No doubt something needs to be done, but I question whether the registry is the right method. Educating patients on how to effectively manage their condition is a necessity. However, the New York City registry does little to actually provide intervention and assistance to patients. Right now, the plan is to both send letters to those individuals who have A1C results over 8% and to assist providers in tracking their patients’ progress.

A budget of $2.7 million has been allocated to fund the registry this year. Those dollars are spent in hopes that collecting the data will eventually translate into cost savings once A1Cs are lowered. Indeed, better-controlled diabetes does lead to a reduction in complications. And there is evidence that registry-based monitoring is associated with decreases in A1C and blood pressure levels.

Why Be Concerned?

New York City is the first area in the country to get aggressive politically and require data on routine testing for a major chronic noninfectious disease (registries for HIV or tuberculosis are common).

This registry will track highly personal information: A1C results, ethnicity, addresses, phone numbers and dates of birth.

Some have described the registry as putting the cart before the horse. What happens when patients who are called because of high A1Cs can’t get their numbers down? What happens when patients can’t afford or manage to aggressively control their condition? Are there mechanisms in place for those who cannot read the letters or who do not even understand what an A1C is? City officials have not been able to fully answer those questions.

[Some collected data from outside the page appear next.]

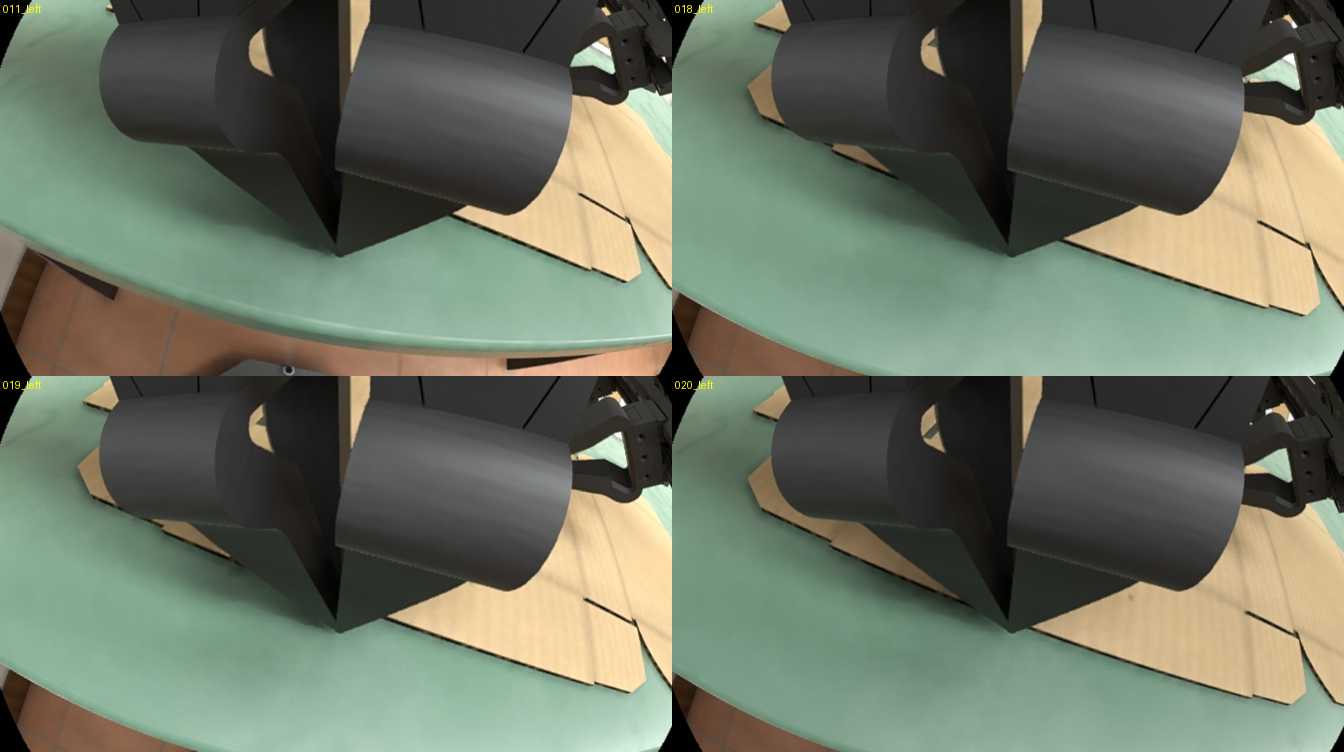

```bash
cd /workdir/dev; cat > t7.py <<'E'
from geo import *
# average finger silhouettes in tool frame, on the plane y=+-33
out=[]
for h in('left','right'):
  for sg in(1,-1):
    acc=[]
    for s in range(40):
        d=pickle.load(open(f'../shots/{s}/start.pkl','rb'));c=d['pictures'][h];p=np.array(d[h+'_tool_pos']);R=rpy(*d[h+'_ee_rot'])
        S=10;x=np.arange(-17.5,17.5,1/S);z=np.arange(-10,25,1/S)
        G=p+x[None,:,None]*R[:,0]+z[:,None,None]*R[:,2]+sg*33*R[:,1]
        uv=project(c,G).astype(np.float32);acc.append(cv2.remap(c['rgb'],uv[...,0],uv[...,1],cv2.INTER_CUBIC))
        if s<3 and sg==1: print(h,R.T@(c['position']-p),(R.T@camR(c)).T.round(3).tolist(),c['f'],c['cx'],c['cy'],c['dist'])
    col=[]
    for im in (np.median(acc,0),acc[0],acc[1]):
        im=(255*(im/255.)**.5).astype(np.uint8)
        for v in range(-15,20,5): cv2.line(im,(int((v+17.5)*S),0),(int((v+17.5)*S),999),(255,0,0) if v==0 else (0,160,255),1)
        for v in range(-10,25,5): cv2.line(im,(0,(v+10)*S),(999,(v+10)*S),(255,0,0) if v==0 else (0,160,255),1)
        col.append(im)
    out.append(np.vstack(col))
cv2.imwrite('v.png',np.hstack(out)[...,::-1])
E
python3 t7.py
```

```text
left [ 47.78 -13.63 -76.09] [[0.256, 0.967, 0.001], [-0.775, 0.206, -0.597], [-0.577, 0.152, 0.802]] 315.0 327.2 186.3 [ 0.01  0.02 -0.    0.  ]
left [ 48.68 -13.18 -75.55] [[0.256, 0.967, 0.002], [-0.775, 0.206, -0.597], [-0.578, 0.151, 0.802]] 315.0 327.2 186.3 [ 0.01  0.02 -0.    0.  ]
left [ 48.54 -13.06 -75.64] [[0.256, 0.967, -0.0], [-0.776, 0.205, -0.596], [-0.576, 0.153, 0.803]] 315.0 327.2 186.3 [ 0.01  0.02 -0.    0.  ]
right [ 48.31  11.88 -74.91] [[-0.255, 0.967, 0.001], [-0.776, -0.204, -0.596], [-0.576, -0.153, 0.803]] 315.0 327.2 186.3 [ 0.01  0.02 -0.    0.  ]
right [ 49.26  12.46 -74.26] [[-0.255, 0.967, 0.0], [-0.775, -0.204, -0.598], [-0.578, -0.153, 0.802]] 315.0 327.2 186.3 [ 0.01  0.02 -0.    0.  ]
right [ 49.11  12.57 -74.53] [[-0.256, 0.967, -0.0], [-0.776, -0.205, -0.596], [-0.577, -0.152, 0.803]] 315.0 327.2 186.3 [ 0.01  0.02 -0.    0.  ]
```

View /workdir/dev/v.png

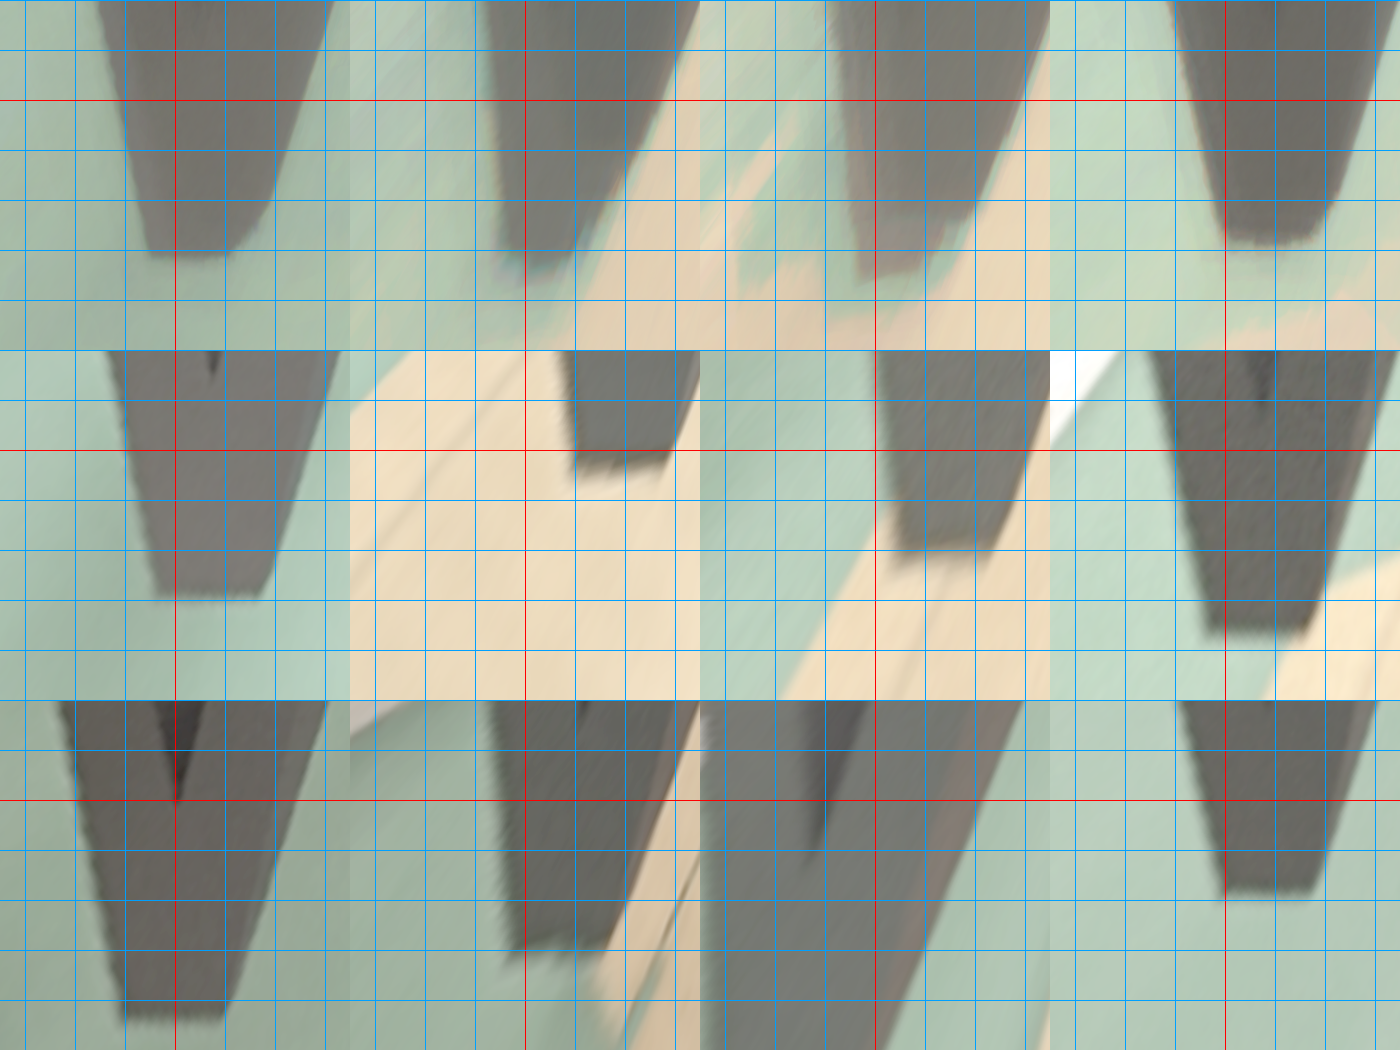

In all other government-regulated registries, the governing body plays a part in financing patient care. That is not part of the plan for diabetes.

I can appreciate this innovative and aggressive approach on the part of New York City in trying to curb this epidemic, but I believe the diabetes community needs to ask a lot more questions and demand many more answers. It also seems to me that the element of partnership with the diabetes community is missing.

One person with diabetes in the New York metropolitan area described the situation this way: “I am torn. If publishing my A1C results helps make sense out of this epidemic, then I am all for it. However, the only way for a person to truly be in control of a condition like diabetes is for that person to want to be in control—you can’t force it.”

Will this program make a difference? The answer remains to be seen.

At what cost are we willing to play a part in controlling the epidemic? We all need to think about that. The New York City registry is just the start of the debate.